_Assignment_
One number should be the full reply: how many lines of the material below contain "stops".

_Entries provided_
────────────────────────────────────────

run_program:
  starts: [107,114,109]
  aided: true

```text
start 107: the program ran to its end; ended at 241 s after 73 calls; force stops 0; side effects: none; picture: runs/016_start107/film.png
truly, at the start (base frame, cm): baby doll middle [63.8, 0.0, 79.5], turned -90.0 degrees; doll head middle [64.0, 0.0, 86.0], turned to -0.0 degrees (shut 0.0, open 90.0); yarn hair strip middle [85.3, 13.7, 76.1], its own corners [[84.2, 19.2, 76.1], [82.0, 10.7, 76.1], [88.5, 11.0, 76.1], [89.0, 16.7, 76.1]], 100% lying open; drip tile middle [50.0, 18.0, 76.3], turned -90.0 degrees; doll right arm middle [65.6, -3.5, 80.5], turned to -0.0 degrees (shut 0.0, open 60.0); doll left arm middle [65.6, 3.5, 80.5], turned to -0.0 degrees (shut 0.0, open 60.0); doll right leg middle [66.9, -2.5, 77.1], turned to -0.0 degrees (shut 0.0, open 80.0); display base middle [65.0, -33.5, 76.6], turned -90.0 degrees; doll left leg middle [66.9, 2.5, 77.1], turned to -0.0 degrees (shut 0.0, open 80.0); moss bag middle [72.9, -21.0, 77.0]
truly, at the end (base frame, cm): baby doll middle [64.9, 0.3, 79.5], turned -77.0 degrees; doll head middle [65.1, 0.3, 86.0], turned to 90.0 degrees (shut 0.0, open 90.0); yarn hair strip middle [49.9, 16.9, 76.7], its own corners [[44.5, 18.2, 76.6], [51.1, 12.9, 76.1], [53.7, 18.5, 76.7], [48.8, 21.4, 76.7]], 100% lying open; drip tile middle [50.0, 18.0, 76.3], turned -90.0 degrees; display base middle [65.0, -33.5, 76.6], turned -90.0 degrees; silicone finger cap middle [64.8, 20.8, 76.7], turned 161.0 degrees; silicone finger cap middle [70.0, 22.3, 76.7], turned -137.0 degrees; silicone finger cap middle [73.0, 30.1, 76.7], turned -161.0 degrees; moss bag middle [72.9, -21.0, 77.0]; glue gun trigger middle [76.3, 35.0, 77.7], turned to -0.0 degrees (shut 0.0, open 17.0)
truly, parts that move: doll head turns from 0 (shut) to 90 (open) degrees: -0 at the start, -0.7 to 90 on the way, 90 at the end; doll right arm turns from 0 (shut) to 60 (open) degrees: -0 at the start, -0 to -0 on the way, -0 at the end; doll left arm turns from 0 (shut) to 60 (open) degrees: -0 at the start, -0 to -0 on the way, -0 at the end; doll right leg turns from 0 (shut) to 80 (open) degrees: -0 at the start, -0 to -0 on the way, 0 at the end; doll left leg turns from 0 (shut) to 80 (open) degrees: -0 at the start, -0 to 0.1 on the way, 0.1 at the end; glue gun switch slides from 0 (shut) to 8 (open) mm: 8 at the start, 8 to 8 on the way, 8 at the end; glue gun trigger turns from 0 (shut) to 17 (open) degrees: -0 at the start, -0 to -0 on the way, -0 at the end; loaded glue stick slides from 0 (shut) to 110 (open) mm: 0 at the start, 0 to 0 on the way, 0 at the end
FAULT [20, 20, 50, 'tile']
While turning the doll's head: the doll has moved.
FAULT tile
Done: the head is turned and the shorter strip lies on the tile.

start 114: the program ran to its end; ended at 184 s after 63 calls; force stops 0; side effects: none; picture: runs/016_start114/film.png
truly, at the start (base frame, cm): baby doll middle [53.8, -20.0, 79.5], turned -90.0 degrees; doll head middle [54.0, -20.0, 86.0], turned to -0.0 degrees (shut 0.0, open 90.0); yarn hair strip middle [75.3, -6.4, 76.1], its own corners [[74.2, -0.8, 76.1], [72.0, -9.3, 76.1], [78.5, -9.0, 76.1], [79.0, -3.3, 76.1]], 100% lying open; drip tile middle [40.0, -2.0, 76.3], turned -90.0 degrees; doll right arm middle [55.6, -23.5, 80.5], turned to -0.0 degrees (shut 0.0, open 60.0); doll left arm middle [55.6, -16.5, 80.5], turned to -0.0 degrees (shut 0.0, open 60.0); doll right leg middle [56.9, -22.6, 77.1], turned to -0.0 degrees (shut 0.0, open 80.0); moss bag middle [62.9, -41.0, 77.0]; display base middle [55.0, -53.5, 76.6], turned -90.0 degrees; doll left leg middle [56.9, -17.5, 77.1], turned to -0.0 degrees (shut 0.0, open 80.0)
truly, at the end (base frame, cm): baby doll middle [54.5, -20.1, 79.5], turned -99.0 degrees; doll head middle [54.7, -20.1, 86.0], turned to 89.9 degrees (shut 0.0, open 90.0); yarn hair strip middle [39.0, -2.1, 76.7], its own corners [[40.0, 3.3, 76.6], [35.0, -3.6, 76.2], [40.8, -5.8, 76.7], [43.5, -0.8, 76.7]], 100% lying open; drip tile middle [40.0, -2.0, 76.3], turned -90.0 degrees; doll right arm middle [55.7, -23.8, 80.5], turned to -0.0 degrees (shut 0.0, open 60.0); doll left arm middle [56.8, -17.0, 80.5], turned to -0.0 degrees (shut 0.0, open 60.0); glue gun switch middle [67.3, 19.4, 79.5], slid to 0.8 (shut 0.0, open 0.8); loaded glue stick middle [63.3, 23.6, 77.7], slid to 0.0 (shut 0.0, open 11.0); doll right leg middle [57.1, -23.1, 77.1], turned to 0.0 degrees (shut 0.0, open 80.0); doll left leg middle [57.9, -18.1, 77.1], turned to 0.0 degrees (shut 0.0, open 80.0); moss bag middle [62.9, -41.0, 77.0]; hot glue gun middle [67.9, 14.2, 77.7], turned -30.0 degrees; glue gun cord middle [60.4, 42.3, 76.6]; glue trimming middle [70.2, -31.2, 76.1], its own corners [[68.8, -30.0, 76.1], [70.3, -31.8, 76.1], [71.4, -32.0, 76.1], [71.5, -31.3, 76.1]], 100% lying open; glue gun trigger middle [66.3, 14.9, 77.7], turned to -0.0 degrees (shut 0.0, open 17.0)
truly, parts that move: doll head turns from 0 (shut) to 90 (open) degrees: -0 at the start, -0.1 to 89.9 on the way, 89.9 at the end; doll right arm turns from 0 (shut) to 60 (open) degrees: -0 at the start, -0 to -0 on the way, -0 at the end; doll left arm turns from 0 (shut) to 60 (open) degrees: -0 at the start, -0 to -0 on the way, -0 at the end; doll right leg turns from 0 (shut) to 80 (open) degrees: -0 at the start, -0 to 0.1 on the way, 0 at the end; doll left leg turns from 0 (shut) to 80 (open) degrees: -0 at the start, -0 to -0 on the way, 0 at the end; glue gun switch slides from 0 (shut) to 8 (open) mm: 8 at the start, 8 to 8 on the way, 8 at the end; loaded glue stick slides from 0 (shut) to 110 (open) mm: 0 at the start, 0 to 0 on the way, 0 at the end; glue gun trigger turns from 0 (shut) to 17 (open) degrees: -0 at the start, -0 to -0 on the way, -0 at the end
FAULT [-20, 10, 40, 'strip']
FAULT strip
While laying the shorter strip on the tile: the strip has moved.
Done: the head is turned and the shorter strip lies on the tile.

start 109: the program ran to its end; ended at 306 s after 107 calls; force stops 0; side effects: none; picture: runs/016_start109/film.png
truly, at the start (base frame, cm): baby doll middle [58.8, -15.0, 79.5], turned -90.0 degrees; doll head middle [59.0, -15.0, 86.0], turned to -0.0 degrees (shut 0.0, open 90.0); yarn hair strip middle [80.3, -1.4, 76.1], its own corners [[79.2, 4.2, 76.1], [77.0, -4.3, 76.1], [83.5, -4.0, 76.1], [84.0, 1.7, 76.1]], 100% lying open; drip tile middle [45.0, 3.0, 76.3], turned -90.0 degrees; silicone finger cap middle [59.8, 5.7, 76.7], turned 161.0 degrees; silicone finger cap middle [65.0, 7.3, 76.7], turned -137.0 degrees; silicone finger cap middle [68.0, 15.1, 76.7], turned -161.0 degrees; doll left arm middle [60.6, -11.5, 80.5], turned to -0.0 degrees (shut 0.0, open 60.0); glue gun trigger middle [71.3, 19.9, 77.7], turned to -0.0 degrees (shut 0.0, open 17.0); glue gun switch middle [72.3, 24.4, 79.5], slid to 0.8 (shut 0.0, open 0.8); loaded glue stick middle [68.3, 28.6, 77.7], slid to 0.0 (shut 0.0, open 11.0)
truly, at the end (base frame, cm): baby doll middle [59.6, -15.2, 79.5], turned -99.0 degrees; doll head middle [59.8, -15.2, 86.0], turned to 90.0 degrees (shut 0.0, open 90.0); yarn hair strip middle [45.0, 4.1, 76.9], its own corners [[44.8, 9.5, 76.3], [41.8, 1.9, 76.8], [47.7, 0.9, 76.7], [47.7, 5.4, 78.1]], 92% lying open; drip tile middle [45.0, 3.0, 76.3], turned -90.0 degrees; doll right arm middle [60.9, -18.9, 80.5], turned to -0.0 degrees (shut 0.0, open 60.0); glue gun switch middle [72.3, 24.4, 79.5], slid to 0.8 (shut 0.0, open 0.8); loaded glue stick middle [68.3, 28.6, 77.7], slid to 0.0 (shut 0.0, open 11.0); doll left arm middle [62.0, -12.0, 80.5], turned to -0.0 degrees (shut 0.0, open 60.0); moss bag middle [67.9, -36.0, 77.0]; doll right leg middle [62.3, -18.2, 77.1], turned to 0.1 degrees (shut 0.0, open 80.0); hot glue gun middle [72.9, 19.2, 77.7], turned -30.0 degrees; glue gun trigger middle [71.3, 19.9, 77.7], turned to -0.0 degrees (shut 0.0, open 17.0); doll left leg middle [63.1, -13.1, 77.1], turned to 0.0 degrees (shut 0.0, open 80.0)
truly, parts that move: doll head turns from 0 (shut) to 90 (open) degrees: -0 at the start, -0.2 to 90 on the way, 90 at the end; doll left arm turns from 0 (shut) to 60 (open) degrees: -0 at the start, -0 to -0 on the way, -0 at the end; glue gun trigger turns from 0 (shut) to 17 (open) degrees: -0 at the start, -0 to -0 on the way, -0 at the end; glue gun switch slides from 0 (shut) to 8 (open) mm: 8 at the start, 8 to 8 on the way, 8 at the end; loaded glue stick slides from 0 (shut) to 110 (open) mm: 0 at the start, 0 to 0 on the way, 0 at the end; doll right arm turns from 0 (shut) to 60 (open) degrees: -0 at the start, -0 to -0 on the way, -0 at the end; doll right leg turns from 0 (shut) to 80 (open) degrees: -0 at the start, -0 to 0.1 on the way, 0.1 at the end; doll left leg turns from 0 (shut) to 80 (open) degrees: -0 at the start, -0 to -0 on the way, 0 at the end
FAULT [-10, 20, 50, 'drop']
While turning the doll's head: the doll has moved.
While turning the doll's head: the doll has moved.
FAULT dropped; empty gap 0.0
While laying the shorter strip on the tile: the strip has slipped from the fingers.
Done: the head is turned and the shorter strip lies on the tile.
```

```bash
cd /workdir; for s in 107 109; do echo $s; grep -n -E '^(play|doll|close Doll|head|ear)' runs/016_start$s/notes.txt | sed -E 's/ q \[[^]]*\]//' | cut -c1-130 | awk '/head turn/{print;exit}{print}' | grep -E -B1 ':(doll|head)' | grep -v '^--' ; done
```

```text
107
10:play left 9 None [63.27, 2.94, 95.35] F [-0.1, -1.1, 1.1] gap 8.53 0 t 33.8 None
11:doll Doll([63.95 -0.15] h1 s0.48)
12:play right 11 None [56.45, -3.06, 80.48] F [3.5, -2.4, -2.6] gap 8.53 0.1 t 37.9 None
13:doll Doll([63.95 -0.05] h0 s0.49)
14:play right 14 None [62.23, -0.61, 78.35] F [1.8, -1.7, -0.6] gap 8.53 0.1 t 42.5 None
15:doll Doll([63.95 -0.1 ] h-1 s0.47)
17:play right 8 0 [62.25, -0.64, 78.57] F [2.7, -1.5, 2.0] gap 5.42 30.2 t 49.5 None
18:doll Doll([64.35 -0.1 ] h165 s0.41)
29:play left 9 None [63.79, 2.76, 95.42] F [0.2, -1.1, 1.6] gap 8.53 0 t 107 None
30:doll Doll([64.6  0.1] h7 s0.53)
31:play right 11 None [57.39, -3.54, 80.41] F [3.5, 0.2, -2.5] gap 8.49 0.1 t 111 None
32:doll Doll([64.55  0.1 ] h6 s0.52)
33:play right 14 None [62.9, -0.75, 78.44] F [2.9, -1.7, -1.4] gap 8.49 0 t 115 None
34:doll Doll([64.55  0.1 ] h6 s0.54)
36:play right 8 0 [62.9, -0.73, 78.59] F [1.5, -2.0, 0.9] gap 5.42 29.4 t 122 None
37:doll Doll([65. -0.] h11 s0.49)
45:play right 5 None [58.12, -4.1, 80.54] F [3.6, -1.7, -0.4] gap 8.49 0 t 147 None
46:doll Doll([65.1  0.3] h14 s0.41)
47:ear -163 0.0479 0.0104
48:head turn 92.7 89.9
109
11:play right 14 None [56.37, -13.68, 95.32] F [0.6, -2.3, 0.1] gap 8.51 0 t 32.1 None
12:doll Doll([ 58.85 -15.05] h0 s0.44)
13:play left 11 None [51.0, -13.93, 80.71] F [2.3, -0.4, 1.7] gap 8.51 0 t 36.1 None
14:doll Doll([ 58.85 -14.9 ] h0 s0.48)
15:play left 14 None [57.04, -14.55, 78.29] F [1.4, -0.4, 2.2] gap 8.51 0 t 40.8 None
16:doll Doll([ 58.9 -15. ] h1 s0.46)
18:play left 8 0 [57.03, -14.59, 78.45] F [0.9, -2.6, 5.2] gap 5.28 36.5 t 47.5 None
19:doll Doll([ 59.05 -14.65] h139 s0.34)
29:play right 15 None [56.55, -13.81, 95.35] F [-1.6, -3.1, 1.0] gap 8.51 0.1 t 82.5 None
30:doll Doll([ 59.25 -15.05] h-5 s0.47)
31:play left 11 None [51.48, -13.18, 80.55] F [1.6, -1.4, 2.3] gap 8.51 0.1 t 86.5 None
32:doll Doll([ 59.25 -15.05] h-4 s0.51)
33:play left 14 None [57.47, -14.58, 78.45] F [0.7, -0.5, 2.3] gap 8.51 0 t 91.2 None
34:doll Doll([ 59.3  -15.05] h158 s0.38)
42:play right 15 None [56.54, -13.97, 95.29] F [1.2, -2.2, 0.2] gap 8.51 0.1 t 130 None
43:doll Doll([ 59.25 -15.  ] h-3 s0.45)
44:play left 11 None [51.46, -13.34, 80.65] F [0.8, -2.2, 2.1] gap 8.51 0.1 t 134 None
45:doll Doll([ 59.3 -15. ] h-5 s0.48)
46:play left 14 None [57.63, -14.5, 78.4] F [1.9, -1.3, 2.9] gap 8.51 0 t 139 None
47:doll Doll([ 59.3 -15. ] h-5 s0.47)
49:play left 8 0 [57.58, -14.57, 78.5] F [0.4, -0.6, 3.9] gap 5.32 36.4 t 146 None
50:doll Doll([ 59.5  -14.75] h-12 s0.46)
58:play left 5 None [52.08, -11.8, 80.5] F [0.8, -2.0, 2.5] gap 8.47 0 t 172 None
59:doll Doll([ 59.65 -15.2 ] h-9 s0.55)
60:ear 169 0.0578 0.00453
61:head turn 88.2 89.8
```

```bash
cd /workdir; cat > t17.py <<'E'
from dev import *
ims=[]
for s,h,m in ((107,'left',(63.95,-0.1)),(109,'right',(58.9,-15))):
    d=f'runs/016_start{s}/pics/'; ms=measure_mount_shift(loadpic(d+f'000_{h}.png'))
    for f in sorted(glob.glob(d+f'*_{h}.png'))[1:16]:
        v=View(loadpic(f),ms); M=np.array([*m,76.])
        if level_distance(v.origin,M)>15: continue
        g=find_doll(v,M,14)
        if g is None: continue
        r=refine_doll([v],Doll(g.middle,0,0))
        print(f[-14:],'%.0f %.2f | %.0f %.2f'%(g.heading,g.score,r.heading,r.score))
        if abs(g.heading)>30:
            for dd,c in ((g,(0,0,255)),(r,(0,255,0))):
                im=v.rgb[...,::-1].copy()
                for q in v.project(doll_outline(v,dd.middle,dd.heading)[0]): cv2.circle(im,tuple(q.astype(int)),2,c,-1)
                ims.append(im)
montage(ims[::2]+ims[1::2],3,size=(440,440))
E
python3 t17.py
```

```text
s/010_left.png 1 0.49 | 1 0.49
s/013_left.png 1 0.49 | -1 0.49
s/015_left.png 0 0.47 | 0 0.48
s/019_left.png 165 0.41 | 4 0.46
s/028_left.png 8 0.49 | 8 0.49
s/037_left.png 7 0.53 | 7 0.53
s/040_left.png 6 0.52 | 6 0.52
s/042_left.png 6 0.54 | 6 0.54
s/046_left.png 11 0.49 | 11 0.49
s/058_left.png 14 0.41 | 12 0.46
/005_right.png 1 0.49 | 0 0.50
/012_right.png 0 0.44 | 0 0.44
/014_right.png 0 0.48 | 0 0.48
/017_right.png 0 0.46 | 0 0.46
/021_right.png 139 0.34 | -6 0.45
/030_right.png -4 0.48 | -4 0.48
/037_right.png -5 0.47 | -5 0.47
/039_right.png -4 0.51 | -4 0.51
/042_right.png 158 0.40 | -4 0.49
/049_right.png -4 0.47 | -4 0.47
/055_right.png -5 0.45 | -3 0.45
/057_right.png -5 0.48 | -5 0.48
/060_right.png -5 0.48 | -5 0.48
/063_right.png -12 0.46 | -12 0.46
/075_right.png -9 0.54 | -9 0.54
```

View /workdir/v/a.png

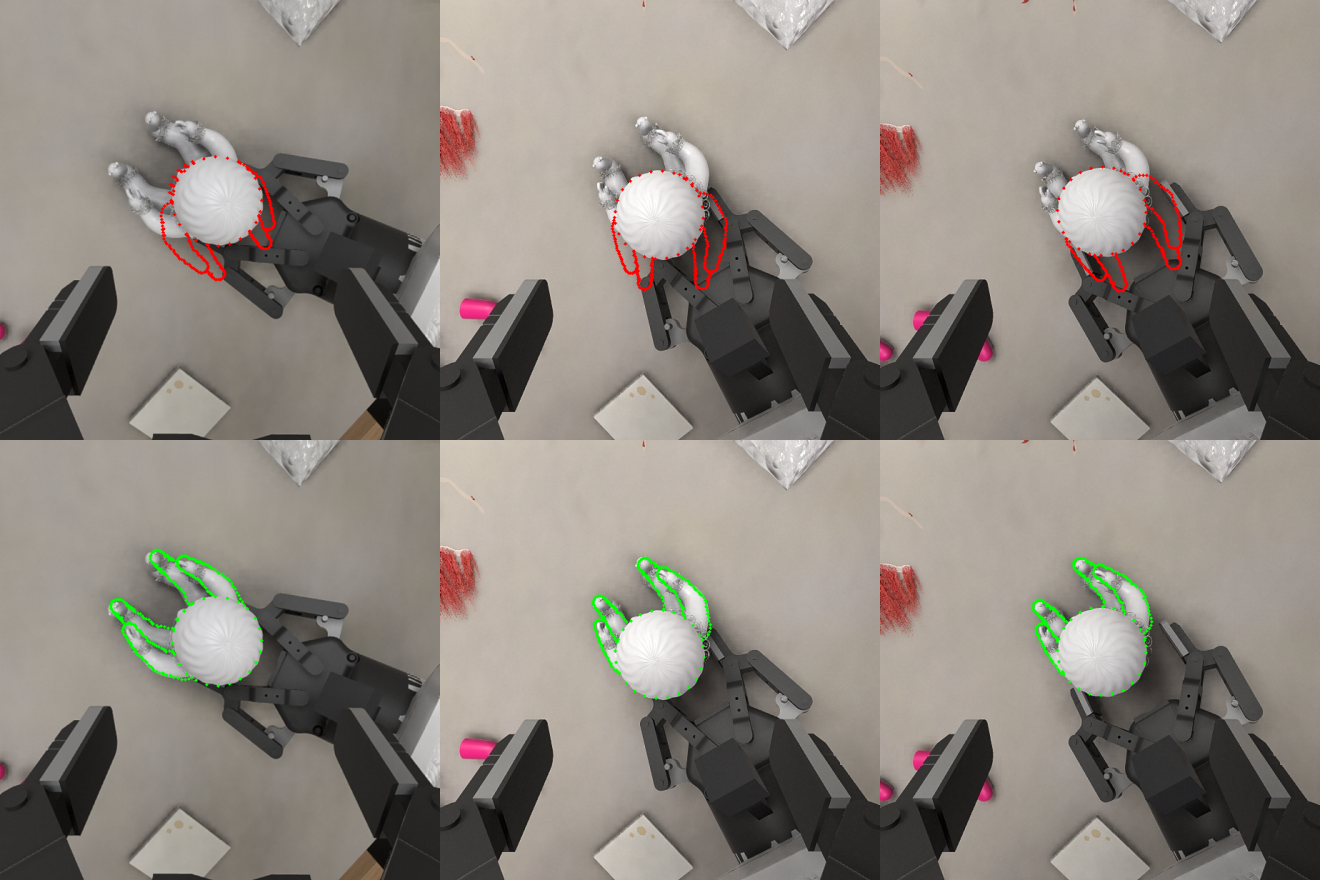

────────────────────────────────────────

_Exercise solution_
3